От Кюи постарался не отставать и Финдейзен, с такой же суровой однобокостью напирая на влияние Вагнера и Чайковского.
В Москве симфонии посчастливилось несколько более. Однако Ив. Липаев не преминул упрекнуть автора его «техническим мастерством», которое довлеет над творческим вдохновением. «Симфония не увлекает, не тронет вас, в ней музыка деланна, не вырвалась из глубины души. Так писали схоластики вроде Брамса и Брукнера…»
Современников не раз поражало удивительное спокойствие, с каким воспринимал Сергей Иванович наиболее яростную брань в печати по адресу своих сочинений.
Модест Ильич Чайковский припомнил, как после первого представления «Орестеи» он застал его за чтением рецензий, «в большинстве не только неодобрительных, но язвительных и насмешливых». Композитор предложил тут же прочесть вслух исключительно злое.
Модест Ильич запротестовал.
— Отчего? — спросил Танеев, как будто дело шло не о его десятилетнем труде. — Порицания всегда интереснее похвал. В них бывает часто много поучительного и справедливого. Если же нет, то неужели нельзя перенести спокойно несправедливость в порицании, когда мы столько раз в жизни выслушиваем незаслуженные похвалы?..
И он прочитал гостю самые ругательные статьи, такой же простой и ясный, как всегда, добродушно смеясь над наиболее ехидными.
И не было в этом ни тени позы, ни рисовки, но спокойное мужество мудреца, подкрепляемое верой в то, что будущее его оперы далеко впереди.
Истоки этого стоицизма следовало искать в неизменной приверженности композитора к идеалам Баруха Спинозы. Это было то мужество, которое, по словам нидерландского философа, стремится сохранить в человеке существование по одному предписанию разума… «Все реальное совершенно, — утверждал он, — а стало быть, невзгоды и удачи должно принимать как проявление совершенства…»
Когда слушаешь симфонию до минор, ноту суровой чистоты, ясности, бетховенского мужества отмечаешь с первых же минут.
Твердой рукой московский мастер вел слушателей по страницам лучших своих симфонических и камерных партитур сквозь грозы и бури испытаний, сквозь самый ад к вершинам торжества.
Его творческий метод был отмечен долгими поисками монолитных форм, сквозного тематического действия, продуманностью изложения мысли.
«Если, — писал он, — сочинение должно состоять из нескольких частей, то я приступаю собственно к сочинению не раньше, чем уясню себе характер последующих частей, непременно в соотношении с начальной частью и часто не ранее, чем для каждой из них не остановлюсь на определенных темах».

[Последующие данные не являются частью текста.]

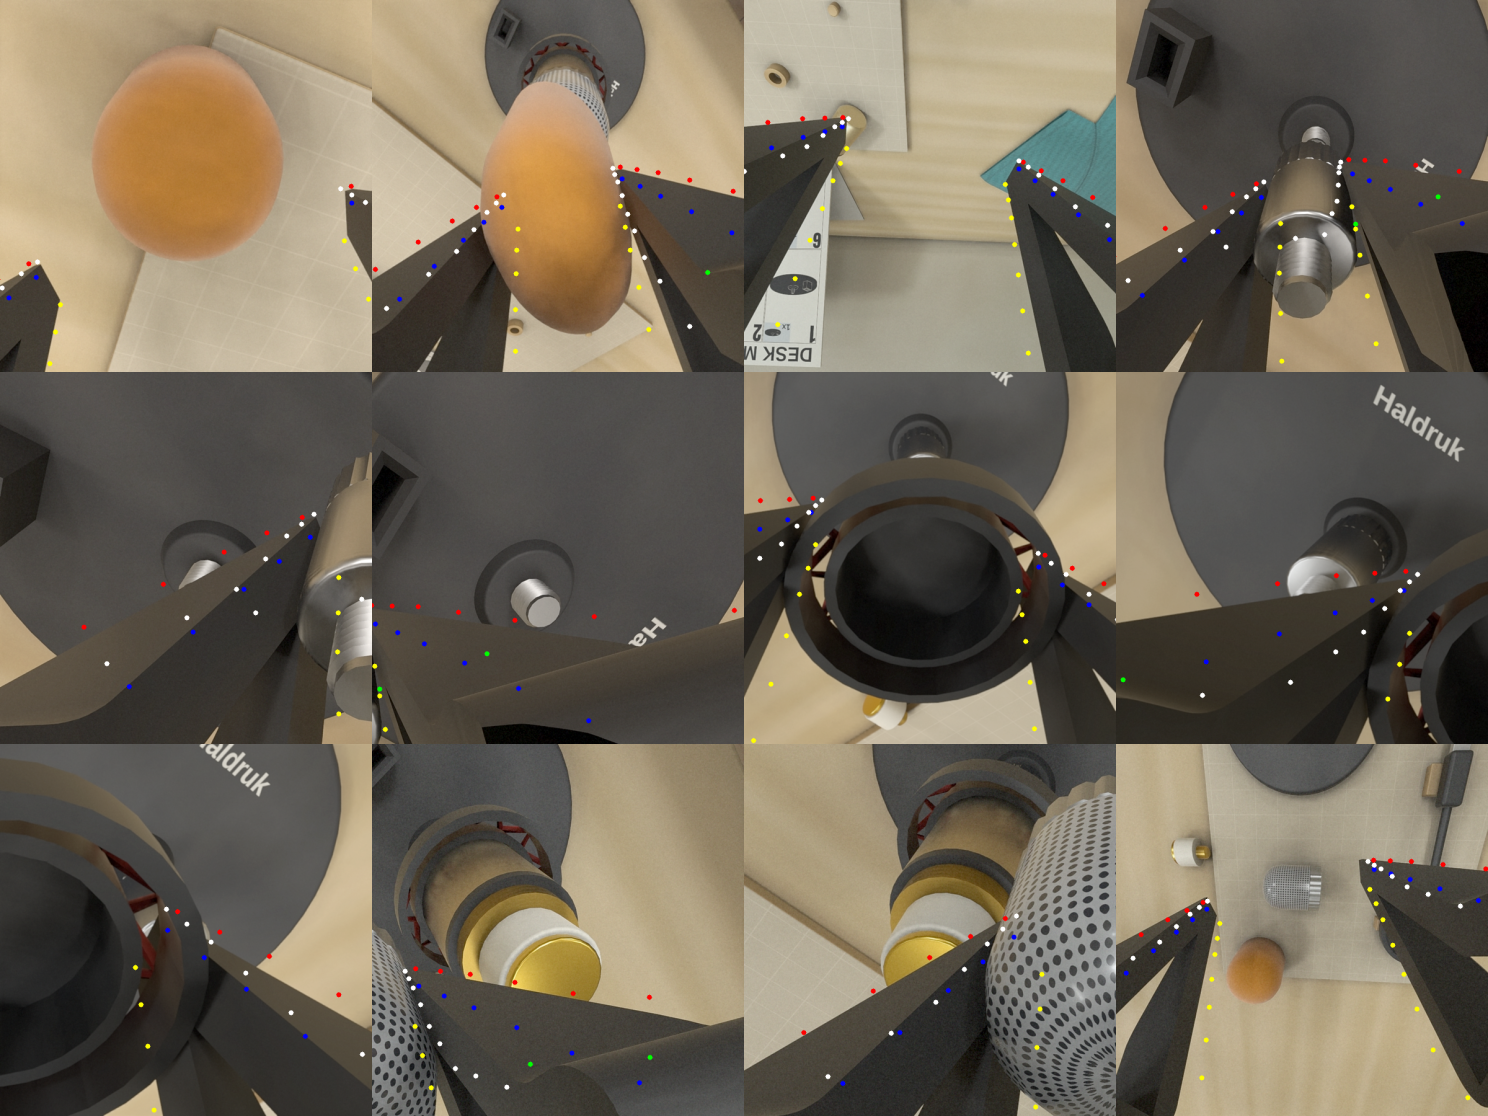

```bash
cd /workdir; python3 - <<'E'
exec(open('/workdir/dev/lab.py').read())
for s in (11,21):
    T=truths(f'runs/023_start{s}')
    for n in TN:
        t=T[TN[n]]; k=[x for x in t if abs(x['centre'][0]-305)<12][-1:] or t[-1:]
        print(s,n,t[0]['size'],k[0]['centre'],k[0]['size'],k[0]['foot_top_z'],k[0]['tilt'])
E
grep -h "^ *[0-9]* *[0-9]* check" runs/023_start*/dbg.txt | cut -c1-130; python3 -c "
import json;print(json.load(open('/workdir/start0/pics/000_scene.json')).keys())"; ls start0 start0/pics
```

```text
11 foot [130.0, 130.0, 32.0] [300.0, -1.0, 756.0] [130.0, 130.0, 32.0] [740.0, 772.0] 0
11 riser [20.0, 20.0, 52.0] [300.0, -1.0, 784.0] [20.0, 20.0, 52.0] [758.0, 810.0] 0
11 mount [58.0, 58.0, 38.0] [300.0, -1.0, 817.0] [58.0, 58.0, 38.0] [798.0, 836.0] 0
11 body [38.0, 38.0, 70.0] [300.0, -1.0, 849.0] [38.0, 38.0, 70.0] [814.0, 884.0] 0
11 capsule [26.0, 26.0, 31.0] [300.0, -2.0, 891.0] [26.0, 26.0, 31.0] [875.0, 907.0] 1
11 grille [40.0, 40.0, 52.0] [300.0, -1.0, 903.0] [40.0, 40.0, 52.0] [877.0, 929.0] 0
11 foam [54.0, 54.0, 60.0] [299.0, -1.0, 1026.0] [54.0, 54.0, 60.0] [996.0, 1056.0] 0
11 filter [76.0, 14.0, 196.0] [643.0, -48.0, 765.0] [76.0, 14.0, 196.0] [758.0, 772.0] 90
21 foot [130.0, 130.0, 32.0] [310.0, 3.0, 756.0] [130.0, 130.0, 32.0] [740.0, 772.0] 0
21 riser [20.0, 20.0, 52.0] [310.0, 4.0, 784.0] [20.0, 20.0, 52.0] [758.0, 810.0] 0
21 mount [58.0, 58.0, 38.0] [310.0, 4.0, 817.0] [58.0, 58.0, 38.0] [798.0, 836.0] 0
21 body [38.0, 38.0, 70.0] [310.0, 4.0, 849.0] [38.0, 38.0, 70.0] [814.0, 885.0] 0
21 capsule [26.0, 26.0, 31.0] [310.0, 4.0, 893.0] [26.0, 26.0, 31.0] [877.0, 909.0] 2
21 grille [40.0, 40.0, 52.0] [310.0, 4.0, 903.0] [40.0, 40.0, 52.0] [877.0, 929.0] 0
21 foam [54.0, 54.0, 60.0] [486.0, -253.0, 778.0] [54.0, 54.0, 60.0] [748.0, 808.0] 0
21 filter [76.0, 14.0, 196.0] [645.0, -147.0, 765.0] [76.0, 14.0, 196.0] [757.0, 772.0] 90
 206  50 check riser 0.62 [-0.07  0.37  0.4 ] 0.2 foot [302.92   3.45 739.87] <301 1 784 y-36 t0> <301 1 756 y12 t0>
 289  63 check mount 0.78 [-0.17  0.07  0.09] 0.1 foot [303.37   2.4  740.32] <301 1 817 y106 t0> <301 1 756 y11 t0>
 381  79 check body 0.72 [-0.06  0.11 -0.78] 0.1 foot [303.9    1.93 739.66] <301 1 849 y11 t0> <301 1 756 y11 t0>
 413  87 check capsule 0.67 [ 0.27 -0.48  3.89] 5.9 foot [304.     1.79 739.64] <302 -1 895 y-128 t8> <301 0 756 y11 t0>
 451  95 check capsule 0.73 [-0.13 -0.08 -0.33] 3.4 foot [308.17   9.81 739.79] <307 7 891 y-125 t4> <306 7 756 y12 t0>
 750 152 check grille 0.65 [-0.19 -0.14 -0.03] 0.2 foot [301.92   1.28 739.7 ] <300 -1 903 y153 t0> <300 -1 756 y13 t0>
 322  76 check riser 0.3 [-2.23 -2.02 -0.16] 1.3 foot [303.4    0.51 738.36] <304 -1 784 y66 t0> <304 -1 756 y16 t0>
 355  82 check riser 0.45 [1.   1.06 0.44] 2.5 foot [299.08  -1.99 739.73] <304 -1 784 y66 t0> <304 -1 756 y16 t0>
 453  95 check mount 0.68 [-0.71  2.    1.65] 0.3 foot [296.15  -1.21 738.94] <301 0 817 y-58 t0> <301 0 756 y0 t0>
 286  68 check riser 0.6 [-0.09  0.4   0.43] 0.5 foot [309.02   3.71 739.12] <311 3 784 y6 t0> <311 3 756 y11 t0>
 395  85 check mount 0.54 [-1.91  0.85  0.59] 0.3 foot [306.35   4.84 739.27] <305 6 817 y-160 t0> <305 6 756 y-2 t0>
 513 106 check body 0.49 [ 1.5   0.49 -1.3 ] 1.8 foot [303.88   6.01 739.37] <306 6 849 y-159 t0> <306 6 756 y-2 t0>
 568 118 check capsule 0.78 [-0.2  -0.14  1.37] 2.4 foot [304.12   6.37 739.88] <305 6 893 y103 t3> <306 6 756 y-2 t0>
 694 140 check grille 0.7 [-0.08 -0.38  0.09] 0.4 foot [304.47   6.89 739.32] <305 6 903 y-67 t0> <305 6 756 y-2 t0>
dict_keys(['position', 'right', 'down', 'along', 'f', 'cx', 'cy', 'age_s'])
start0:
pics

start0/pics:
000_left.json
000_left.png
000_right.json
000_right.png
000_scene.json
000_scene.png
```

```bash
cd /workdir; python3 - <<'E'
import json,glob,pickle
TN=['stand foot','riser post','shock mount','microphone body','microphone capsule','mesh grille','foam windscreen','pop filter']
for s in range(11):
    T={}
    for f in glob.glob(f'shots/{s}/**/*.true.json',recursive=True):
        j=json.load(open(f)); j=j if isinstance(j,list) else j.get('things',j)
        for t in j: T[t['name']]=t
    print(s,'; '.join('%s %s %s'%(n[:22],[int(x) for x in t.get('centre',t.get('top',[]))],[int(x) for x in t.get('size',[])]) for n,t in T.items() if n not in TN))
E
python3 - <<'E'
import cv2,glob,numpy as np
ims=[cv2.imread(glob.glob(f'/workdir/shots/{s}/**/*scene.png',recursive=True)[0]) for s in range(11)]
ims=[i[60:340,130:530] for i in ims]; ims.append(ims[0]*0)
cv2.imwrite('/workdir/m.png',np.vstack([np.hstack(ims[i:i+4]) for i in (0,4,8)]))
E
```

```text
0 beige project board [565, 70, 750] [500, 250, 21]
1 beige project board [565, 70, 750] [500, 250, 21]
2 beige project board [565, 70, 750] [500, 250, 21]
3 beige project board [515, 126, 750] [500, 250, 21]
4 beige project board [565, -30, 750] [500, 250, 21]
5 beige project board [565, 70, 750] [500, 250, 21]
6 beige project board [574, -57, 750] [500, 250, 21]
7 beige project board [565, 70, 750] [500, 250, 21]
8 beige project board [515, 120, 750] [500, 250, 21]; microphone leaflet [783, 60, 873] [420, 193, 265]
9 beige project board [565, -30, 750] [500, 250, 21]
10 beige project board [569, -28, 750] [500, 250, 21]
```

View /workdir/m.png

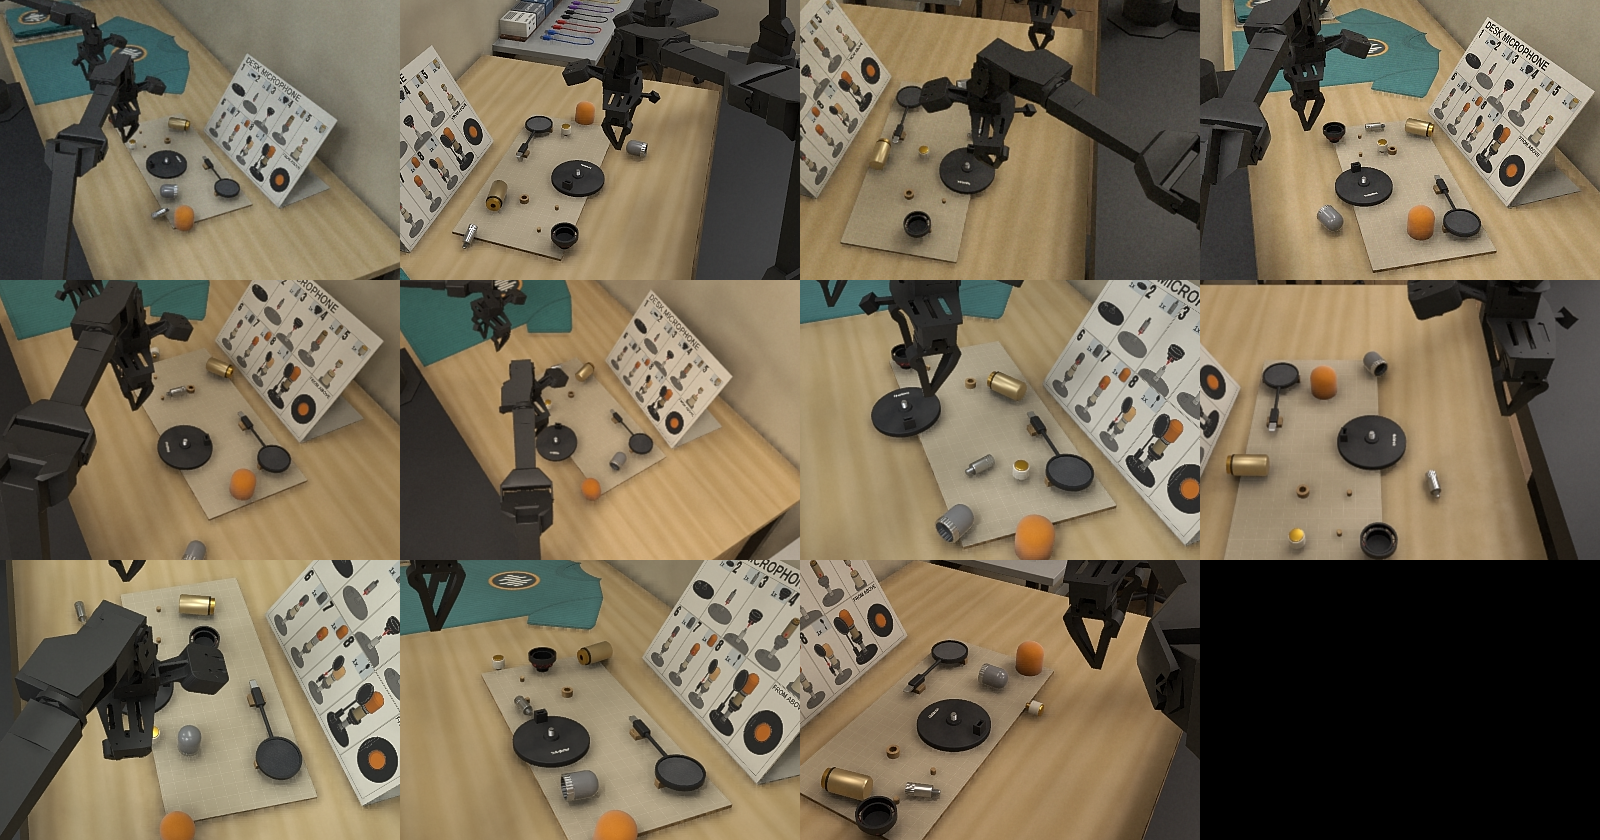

Почти все темы симфонии до минор содержатся уже в первой части.
Суровое и мрачное вступление напомнит слушателю интродукцию к «Орестее».
Темы, составляющие главную партию, в их превращениях и драматических столкновениях противостоят светлому и плавному вальсообразному напеву побочной партии. Невидимые нити связывают все здание симфонии.
Вместе с тем у каждой части свой собственный почерк.
По словам Владимира Протопопова, «…медленные части танеевских циклических произведений в большинстве своем принадлежат к высшим достижениям мирового музыкального искусства».
Таково и адажио из симфонии до минор. Музыка уводит мысли в сферу возвышенного, в области глубочайших философских раздумий.
Стремительное, брызжущее радостью скерцо предваряет грандиозный финал.